The Implications: What Should Contractors Keep in Mind?

While the benefits of the government relief are quite expansive, there are also various risks and implications involved if contractors do not adequately document their eligibility or properly determine the amount claimed. For PPP loans, there are number of compliance requirements as included in the initial laws, as further interpreted and outlined in the dozens of interim final rules and FAQs from the SBA, that must be considered if one has obtained a PPP loan. Businesses were also required to certify to their need for the loans, which they should be prepared to support under audit. While loans over $2 million are subject to an automatic audit, the SBA has indicated it may conduct audits on other loans at any point in the six-year lookback period. No matter the size of the loan, borrowers seem to gain some sense of comfort with the fact that all forgiveness applications are reviewed and approved, generally by the bank and the SBA. As part of both the loan application process and the forgiveness process, there are various certifications made by the business related to the information included in both applications.

For ERC, there is no immediate review or approval process. Amounts that are claimed are generally received via a refund or a credit, without any questions asked. The IRS has the ability to audit these claims with a four-year lookback period. Because of the size of this program and the significant benefit, it is anticipated that there will be a fair amount of IRS audits conducted related to these claims, but it remains to be seen how wide scale these audits will be. Similarly, for PPP and ERC, inaccurate documentation regarding eligibility and amounts claimed could result in denied claims, and the potential for repayment of funding plus interest and penalties.

While PPP is a tax-free program, it is important to note that ERC is not. This is a major distinction that must be kept in mind as contractors address financial relief programs and work to allocate payroll between the two. For tax planning purposes, it’s also important to note that the ERC amounts received in the year will result in increased taxable income even if the topline and expenses otherwise seem to be stable or down from 2020.

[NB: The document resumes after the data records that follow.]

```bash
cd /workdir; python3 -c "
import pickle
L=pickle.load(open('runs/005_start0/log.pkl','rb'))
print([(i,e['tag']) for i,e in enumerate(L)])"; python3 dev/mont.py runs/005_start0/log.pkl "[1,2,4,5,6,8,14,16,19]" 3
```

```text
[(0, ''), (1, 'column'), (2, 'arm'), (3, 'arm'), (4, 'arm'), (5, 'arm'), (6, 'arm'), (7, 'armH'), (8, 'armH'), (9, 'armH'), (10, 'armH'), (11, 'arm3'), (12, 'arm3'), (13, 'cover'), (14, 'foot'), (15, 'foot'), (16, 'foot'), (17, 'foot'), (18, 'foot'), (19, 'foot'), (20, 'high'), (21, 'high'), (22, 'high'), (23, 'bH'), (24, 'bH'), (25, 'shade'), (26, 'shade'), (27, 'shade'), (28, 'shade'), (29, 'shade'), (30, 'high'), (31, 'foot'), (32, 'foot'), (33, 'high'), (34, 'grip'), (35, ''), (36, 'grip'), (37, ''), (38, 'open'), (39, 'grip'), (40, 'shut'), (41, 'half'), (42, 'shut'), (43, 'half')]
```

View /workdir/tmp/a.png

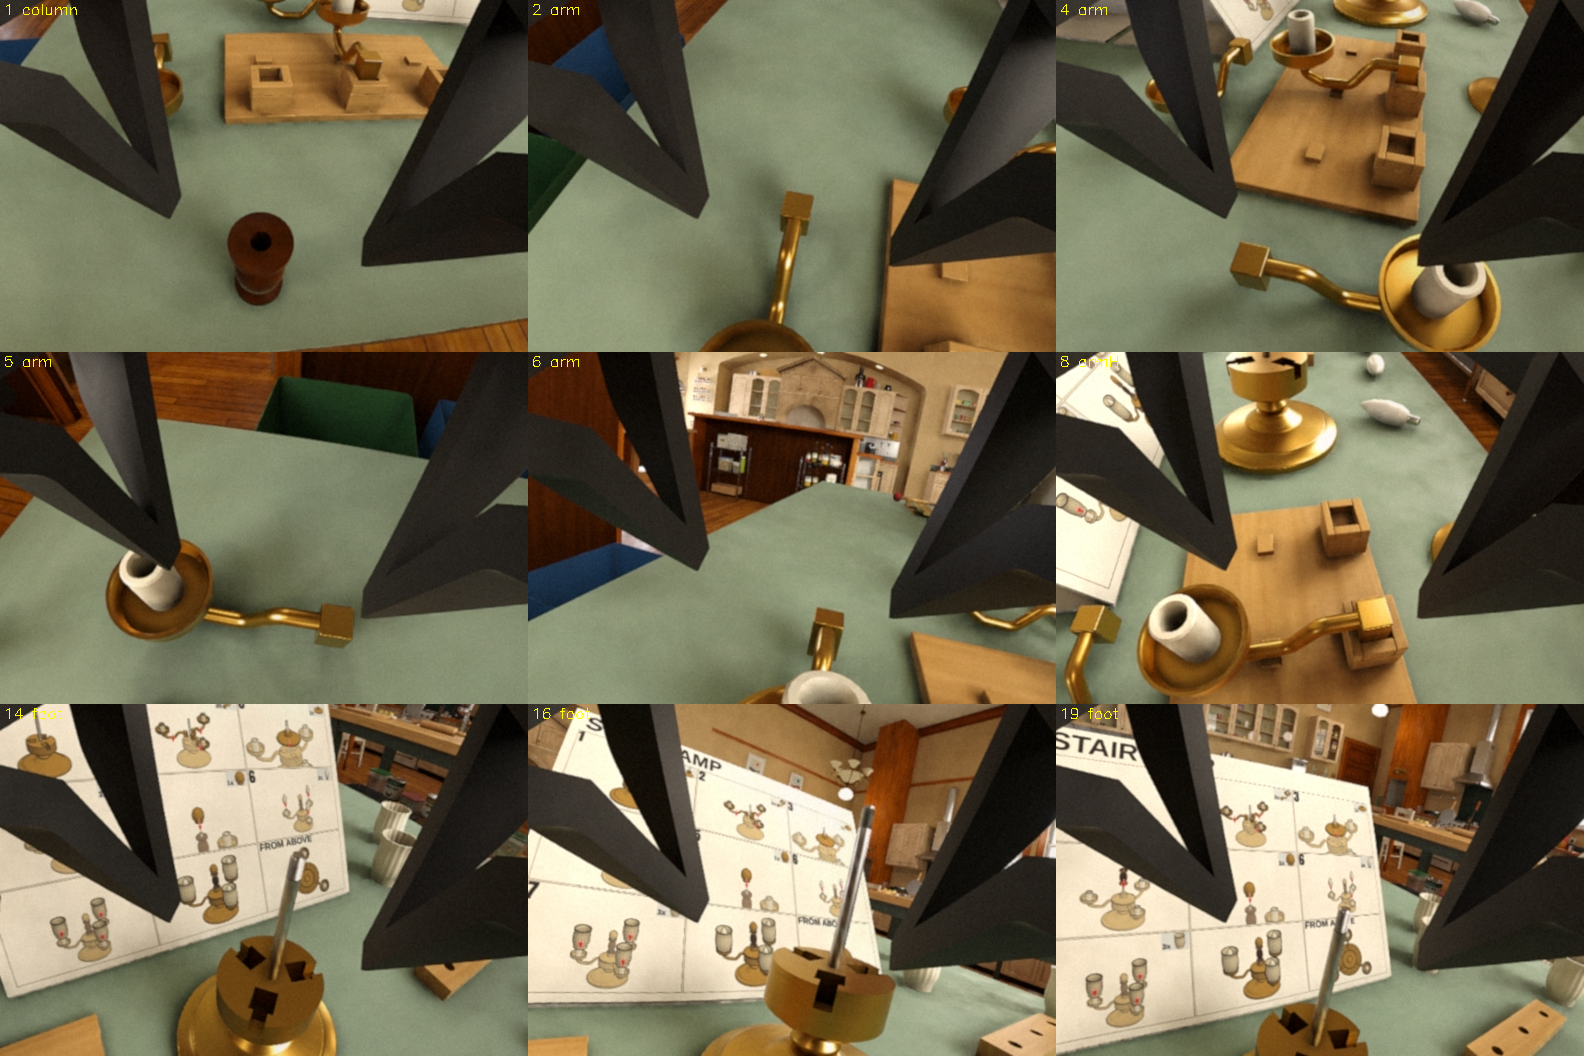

The Future: What’s Next for Contractors?

While the existing relief programs have provided contractors with some much-needed relief, the future is extremely unpredictable as the Delta variant continues to impact the United States. The ongoing supply chain issues continue to cause challenges causing major strain and impact on the construction industry. The shortage of steel, lumber and more has shown that the residual effects of COVID-19 can greatly impact a construction firm in the long term. Among other concerns, the labor shortage has proven to be a top concern. However, though these delays and shortages making work difficult overall, contractors are finding a way to rebound and are busier than ever before.

Additional relief and support are in sight with the pending passage of the Infrastructure Bill. If supply and labor constraints can be overcome, this bill should provide an additional kick-start for the construction industry. While it may not be directly related to relief funding, it will positively impact the industry as the work for the anticipated roads and bridges, rail, internet and other infrastructure should give the industry additional projects to add to their backlog for years to come.

The Key: Stay Informed

As contractors continue to look for ways to respond to the ongoing COVID-19 pandemic and the financial programs offered to them, it has never been more important to work closely with a team of advisors to ensure they are accurately documenting and maximizing all benefits potentially available to them. Seeking counsel from attorneys, accountants and others can help contractors stay up to date with the latest legislation, and other guidance as the landscape continues to rapidly change.